Trump’s lawsuit, filed in state court in New York, accuses Mary Trump of breaching a settlement agreement by disclosing tax records she received in a dispute over family patriarch Fred Trump’s estate. www.documentcloud.org/documents/21067078-donald-trump-lawsuit-against-mary-trump-and-the-new-york-times
The lawsuit accuses the Times and three of its investigative reporters, Susanne Craig, David Barstow and Russell Buettner, of relentlessly seeking out Mary Trump as a source of information and convincing her to turn over documents. The suit claims the reporters were aware the settlement agreement barred her from disclosing the documents.
The Times’ story challenged Trump’s claims of self-made wealth by documenting how his father, Fred, had given him at least $413 million over the decades, including through tax avoidance schemes. www.nytimes.com/interactive/2018/10/02/us/politics/donald-trump-tax-schemes-fred-trump.html
Mary Trump identified herself in a book published last year as the source of the documents provided to the Times.
Trump’s lawsuit alleges Mary Trump, the Times and its reporters “were motivated by a personal vendetta” against him and a desire to push a political agenda.

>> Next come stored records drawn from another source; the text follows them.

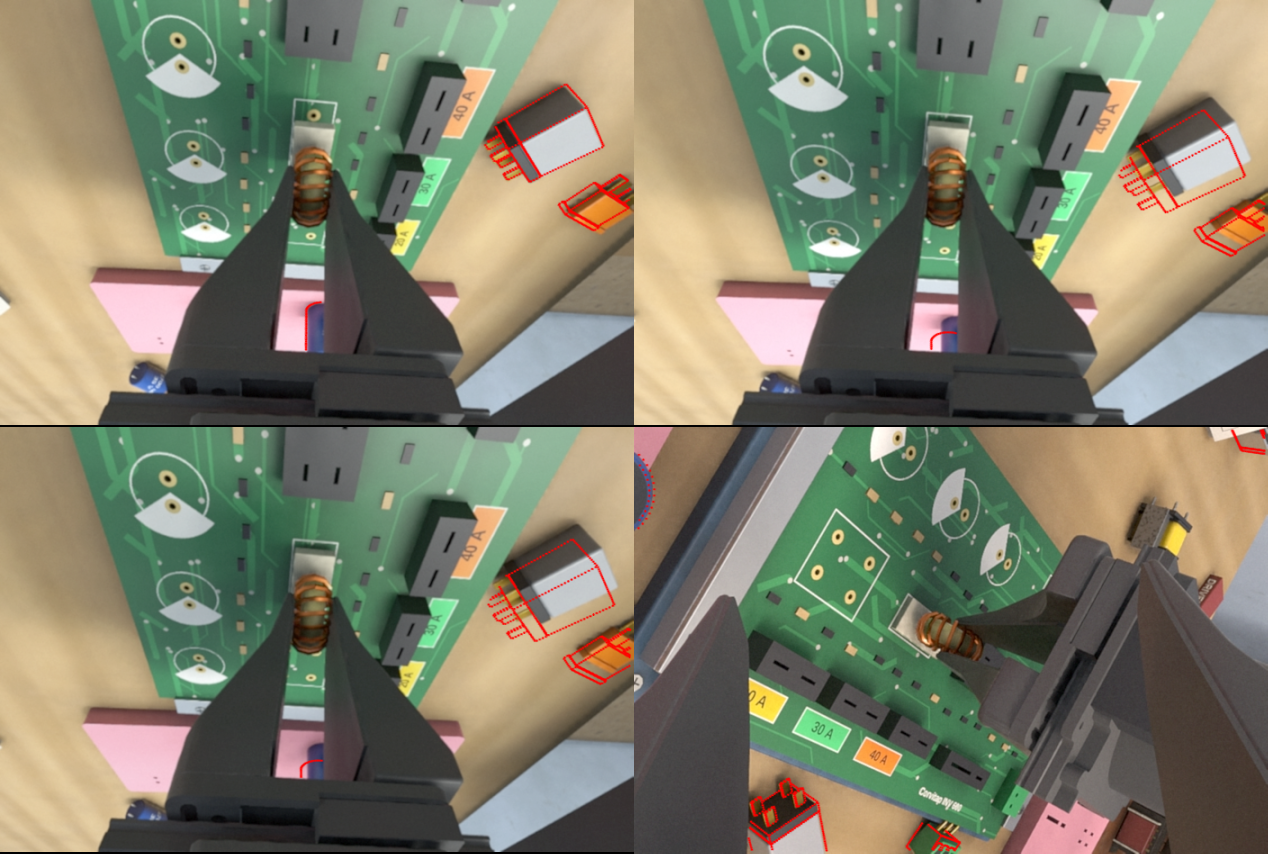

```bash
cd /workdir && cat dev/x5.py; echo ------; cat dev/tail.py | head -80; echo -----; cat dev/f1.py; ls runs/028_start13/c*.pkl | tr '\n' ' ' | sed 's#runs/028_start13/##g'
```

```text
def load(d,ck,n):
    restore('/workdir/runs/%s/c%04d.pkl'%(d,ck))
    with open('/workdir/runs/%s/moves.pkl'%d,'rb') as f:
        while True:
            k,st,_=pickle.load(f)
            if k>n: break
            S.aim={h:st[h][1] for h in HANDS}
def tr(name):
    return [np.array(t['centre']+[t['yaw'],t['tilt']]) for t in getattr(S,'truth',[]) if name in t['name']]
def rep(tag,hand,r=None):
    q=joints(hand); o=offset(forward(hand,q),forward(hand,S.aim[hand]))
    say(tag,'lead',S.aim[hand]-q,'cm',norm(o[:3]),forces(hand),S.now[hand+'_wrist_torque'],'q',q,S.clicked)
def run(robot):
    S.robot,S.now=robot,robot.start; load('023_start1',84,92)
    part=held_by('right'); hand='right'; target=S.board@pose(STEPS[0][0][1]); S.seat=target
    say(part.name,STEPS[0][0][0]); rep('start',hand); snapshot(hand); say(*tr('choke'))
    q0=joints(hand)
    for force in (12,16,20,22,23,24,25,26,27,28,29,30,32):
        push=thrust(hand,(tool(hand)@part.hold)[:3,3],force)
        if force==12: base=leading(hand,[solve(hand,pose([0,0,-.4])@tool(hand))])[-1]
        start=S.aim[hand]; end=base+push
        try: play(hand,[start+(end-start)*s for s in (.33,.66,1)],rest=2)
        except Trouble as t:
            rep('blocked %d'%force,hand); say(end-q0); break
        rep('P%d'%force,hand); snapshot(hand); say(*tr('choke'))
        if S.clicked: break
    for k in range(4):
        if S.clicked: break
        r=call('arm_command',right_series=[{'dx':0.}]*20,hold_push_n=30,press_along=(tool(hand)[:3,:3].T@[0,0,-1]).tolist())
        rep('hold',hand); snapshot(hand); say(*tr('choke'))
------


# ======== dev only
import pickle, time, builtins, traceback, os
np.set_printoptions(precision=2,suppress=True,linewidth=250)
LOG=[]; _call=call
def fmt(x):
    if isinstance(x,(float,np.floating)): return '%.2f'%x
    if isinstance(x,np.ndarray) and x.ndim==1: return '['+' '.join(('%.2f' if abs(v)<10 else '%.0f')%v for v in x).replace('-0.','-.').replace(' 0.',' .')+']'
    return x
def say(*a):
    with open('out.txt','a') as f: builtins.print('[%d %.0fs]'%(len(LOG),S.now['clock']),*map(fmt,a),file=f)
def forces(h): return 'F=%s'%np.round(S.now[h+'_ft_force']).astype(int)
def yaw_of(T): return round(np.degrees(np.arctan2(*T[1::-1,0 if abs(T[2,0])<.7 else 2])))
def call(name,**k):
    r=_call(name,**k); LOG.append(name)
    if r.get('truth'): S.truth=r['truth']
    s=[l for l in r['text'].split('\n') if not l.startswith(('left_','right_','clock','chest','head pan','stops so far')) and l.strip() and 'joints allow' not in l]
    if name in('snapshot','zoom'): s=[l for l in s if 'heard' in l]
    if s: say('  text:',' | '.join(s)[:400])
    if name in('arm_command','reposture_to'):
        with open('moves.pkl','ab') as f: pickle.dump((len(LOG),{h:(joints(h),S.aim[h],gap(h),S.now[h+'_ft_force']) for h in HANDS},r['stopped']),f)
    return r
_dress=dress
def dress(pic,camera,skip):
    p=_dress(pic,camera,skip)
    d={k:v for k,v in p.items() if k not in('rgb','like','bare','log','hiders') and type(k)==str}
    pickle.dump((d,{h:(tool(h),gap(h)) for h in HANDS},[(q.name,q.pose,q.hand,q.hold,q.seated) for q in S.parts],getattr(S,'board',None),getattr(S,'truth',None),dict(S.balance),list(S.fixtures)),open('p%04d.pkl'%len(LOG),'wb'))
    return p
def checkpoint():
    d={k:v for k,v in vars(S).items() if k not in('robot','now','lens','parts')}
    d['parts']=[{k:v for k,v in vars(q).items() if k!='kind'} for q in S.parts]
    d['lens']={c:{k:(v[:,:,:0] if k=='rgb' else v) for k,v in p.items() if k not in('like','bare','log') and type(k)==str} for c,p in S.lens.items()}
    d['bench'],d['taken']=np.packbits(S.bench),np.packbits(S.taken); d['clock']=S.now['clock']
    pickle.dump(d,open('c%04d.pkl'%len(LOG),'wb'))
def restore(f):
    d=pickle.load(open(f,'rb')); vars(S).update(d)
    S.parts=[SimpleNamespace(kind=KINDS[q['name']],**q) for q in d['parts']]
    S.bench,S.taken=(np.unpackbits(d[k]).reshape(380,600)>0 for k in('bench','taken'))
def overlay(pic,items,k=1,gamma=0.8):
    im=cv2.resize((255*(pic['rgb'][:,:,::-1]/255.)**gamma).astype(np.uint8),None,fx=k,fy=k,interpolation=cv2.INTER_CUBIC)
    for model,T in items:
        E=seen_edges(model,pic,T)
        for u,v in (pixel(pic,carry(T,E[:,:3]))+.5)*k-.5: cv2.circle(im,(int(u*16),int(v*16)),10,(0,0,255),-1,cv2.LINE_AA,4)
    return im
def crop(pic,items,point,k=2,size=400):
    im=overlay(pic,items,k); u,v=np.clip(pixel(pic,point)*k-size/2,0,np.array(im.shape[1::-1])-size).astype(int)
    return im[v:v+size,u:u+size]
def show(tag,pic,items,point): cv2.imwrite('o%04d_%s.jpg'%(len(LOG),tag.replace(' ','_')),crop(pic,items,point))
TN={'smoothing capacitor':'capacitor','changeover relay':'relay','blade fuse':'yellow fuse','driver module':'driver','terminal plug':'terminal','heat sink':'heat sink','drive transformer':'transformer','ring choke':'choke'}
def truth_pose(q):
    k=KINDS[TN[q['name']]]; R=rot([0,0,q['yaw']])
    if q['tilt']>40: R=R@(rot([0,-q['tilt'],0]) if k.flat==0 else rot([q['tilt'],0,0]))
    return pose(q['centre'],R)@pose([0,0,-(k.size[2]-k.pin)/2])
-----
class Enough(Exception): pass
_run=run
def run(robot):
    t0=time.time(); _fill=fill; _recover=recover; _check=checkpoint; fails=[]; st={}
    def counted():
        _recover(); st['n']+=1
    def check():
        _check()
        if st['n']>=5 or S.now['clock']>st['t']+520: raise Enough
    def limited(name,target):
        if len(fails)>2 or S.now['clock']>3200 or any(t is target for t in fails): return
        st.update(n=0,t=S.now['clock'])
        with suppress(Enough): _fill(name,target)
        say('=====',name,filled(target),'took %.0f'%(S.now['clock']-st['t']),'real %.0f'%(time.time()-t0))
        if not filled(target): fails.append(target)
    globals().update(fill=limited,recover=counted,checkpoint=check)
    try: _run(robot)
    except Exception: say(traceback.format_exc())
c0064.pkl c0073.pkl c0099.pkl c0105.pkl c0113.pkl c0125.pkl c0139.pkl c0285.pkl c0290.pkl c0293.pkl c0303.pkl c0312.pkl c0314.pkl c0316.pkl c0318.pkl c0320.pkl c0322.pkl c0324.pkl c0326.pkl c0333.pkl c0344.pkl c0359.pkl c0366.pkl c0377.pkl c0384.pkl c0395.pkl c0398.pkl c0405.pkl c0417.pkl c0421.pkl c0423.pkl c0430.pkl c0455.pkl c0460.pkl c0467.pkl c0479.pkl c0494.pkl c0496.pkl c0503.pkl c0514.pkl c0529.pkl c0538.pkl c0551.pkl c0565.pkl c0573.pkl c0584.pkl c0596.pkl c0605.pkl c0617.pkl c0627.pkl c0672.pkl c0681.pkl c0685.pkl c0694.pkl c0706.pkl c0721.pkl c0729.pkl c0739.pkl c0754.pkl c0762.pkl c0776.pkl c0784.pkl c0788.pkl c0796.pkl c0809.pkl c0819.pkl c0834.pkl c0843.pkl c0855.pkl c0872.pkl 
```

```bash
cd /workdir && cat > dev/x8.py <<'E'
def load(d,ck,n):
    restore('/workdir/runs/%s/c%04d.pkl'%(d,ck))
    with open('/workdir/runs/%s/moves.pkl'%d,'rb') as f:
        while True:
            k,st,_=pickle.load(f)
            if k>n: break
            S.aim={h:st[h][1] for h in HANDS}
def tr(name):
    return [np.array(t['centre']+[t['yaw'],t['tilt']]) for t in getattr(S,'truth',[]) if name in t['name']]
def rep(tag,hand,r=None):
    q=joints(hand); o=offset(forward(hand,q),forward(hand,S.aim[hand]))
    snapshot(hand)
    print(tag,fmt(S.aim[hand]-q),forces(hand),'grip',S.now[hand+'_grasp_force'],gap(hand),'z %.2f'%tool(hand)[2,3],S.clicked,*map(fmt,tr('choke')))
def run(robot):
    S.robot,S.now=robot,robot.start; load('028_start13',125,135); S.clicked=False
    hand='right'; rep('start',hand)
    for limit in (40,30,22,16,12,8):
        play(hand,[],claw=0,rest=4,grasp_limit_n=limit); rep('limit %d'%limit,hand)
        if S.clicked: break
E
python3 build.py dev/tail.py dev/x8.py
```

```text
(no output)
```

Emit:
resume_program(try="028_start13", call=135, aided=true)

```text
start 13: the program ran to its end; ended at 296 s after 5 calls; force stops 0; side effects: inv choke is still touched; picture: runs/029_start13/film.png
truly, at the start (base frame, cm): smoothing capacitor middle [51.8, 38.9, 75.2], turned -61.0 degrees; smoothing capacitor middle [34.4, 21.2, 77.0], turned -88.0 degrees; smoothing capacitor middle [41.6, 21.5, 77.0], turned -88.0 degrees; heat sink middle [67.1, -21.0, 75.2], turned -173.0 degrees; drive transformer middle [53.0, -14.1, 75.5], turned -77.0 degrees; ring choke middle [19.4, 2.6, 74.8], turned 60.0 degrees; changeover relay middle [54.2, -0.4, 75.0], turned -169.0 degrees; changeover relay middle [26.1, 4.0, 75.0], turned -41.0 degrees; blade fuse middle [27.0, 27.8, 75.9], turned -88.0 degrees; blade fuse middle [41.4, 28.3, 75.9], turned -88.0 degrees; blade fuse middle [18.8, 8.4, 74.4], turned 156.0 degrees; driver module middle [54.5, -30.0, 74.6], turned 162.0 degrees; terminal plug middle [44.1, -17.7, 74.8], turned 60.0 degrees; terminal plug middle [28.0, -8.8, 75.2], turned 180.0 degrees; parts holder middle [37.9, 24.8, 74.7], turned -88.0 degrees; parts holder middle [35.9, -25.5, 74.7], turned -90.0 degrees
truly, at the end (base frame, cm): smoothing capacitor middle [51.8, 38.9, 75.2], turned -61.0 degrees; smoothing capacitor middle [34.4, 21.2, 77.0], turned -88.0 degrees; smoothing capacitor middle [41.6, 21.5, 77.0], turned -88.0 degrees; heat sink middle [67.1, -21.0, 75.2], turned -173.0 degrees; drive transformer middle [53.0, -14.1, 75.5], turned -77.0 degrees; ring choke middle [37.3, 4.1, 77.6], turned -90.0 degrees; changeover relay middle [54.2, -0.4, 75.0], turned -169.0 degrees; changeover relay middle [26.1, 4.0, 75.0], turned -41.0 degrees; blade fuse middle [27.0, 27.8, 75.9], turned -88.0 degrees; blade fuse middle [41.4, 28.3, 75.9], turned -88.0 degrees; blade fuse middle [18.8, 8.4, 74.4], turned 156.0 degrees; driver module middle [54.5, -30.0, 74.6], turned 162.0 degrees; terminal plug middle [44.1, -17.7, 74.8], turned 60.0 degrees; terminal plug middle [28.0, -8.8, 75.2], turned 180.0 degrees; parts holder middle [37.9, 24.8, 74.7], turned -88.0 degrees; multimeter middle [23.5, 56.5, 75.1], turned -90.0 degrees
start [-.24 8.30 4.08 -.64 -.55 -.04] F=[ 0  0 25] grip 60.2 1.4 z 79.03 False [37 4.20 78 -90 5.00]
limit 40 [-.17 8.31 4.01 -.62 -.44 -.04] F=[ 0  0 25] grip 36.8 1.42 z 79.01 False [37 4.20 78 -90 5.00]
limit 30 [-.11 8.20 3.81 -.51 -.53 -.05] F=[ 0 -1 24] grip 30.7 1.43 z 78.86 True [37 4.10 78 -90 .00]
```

The defendants “engaged in an insidious plot to obtain confidential and highly-sensitive records which they exploited for their own benefit and utilized as a means of falsely legitimizing their publicized works,” the lawsuit said.
In a statement to NBC News, Mary Trump said of her uncle, “I think he is a loser, and he is going to throw anything against the wall he can. It’s desperation. The walls are closing in and he is throwing anything against the wall that he thinks will stick. As is always the case with Donald, he’ll try and change the subject.”
A Times spokesperson, Danielle Rhoads Ha, said the lawsuit “is an attempt to silence independent news organizations and we plan to vigorously defend against it.”
The Times’ coverage of Trump’s taxes, she said, “helped inform citizens through meticulous reporting on a subject of overriding public interest.”
One of the Times reporters, Craig, responded in a tweet: “I knocked on Mary Trump’s door. She opened it. I think they call that journalism.”
Trump is seeking $100 million in damages.
Trump filed his lawsuit almost a year to the day after Mary Trump sued him over allegations that he and two of his siblings cheated her out of millions of dollars over several decades while squeezing her out of the family business.
That case is pending.
Mary Trump, 56, is the daughter of Donald Trump’s brother, Fred Trump Jr., who died in 1981 at age 42. Mary Trump was 16 at the time.
Trump’s lawsuit focuses only on the Times’ 2018 story, a Pulitzer Prize winner for explanatory reporting. It makes no mention of another Times scoop on Trump's taxes last year, which found he paid no federal income taxes in 10 of the previous 15 years. www.pulitzer.org/winners/david-barstow-susanne-craig-and-russ-buettner-new-york-times
According to the lawsuit, Mary Trump came into possession of more than 40,000 pages of “highly sensitive, proprietary, private and confidential documents” through a legal case involving Fred Trump’s will.
The documents including financial records, accountings, tax returns, bank statements, and legal papers pertaining to Donald Trump, Fred Trump and their businesses, Trump’s lawsuit said.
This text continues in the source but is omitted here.